当一个人不得不去明白这样关于真实自己的时候,真的是一个十分糟糕且残酷的事。
吴酩就这样看着自己那虚假的自信心,被碾得粉碎,且不见残骸。眼泪也就这样跟着划过眼角。
才满18岁的吴酩并不知道,她真的无法知道:一个从小就自卑的人,究竟该如何去丢掉那些自卑?该如何去建立自信?

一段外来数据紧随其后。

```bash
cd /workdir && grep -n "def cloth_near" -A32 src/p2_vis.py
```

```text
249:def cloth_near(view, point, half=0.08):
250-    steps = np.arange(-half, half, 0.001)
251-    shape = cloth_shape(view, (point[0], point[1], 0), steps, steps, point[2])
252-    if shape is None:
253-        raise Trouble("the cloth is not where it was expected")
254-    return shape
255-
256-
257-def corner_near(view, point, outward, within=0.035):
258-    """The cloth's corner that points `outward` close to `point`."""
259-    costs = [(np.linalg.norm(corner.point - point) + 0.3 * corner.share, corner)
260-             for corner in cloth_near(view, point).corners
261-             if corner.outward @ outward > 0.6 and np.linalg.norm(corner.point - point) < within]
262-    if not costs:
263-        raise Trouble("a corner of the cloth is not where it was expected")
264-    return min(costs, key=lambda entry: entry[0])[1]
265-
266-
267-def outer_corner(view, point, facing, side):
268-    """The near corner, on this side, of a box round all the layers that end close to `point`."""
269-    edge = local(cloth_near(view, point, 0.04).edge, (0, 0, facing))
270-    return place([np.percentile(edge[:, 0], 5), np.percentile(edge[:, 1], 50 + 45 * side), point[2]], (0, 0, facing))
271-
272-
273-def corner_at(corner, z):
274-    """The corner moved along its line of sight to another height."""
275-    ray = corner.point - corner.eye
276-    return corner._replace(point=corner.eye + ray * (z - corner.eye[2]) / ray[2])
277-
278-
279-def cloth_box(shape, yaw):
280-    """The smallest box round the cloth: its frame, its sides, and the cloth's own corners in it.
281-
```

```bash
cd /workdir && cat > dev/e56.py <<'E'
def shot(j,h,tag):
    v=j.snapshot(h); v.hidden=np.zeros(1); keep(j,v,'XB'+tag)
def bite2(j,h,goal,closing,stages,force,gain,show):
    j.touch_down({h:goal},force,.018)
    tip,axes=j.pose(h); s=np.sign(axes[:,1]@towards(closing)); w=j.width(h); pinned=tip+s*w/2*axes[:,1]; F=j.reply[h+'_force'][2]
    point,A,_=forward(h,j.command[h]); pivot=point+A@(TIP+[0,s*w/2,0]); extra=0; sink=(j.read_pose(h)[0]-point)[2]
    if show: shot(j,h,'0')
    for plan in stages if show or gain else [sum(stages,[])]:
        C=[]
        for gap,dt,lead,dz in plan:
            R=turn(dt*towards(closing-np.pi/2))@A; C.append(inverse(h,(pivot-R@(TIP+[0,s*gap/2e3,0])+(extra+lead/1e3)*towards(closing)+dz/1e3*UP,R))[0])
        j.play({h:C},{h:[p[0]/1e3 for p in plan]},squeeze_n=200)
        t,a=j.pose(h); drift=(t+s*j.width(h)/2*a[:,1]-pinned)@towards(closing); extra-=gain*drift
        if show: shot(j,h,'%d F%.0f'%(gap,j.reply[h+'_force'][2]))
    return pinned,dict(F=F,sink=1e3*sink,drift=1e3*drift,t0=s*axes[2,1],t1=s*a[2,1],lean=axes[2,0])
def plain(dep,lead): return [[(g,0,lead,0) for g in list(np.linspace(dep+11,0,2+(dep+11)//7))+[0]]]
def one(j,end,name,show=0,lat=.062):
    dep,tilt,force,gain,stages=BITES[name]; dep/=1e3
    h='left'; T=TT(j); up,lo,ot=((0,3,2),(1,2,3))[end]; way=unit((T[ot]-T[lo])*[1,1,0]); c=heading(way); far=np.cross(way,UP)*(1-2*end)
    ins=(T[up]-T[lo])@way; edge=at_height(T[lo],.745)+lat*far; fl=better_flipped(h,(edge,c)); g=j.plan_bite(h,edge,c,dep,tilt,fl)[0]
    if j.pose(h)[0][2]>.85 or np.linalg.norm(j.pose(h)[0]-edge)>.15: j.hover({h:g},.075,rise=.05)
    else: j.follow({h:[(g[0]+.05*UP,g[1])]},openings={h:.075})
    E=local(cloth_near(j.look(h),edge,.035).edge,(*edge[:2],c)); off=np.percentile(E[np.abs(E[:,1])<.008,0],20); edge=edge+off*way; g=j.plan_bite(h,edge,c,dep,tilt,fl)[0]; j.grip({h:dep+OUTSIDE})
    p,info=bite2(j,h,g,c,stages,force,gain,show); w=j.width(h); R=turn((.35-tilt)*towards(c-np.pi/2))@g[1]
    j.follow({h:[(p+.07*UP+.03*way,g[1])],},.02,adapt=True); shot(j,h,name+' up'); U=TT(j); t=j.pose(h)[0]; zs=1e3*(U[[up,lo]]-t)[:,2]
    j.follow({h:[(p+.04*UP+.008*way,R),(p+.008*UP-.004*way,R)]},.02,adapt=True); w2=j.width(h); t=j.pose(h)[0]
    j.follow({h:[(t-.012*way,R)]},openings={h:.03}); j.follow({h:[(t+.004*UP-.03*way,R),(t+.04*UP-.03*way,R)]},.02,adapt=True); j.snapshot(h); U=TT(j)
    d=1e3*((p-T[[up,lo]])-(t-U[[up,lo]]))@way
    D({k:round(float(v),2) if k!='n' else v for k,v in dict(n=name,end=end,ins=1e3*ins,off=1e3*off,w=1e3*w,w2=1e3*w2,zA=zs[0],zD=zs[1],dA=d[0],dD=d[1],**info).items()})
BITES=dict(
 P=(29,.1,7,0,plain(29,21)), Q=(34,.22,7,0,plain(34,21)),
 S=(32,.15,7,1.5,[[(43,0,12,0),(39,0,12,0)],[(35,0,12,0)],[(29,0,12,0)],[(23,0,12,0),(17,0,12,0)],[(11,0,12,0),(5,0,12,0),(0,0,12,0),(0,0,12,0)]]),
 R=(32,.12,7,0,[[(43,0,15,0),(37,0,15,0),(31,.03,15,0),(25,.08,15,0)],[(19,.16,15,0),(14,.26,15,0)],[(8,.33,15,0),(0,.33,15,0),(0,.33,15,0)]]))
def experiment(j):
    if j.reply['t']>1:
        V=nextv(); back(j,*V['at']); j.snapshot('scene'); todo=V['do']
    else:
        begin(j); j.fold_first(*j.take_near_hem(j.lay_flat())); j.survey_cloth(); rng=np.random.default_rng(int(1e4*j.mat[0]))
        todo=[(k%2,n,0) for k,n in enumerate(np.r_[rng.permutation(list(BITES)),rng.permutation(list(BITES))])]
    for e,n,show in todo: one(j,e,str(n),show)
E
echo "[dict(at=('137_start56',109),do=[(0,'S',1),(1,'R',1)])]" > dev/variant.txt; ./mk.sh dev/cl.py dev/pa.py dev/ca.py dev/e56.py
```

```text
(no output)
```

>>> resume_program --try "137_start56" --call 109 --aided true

她唯一能想到的办法就是……就是笨拙地西颦东效,笨拙地趾高气昂。
如今,她终于彻底地明白了,这个办法有多么可笑多么虚假。
这是行不通的。
可是……可是究竟得怎么办才能行得通呢?
她找不到答案。
所以有时她总是偷偷希望,可不可以有谁,来告诉她答案?
……
看着刚刚还谈笑自如的小娘子顿时惊惶地埋进被子里,看着那被子在微微发抖,言欢一下子就有点失神了。自问自己,是不是太过分了?
言欢犹豫了一下,轻轻拉了拉被子道:“小娘子。言欢不乱开玩笑了。”
吴酩下意识地把被子掖得更紧,好一会,被子里传来闷闷哑哑的一句:“我是谁?”
吴酩情不自禁地说出这句话后,却弄不明白,自己究竟是问他们,这具身体的主人是谁?还是问自己,穿到这具身体里的自己可以是谁?
或者说,她这样一个人,可以成为谁?
言欢一时不知该如何是好,抬头看了看身后的阮鉴。阮鉴对她摇了摇头。
“言欢,我不为难你。你叫你家郎君回答我。
“他肯定知道的……他知道的。”
吴酩开始不依不饶,因为此时问自己,她自己回答不了。那么,就只能把问题抛给他们了。
她要答案!现在就要。必须立刻马上!
好一会,闷在被子里的吴酩听到那人回答,“好。我回答你。但我也只回答这个问题。”
吴酩并不是一个无欲无求的人,更何况她已经经历过“从小镇到城市”这样一个成长过程了,她十分清楚一个人最初的身份归属,有多么重要。
一个好的出身,其命运背后隐形赠送的筹码,有多重要,不言而喻。更何况,这可是一个“上品无寒门,下品无士族”的时代。
只要出身在世家大族里,便可累世公卿,世代贵胄。不用努力什么就可以在政治、经济和文化上占据着绝对的特殊地位。更何况其背后不可估量的人脉,门生故吏遍满天下,轻易就可以在察举征辟中占有绝对优先权……
这些诱惑,太大了。
吴酩忍不住在心里默念以前看过的一句话,“世胄占尽高位,寒士屈沉下僚。”
谁不想高位?
谁又甘愿屈沉?
……
吴酩下意识握手成拳,可心里终究对那个人没有好感,难免疑惑:他当真愿意告诉我是谁了吗?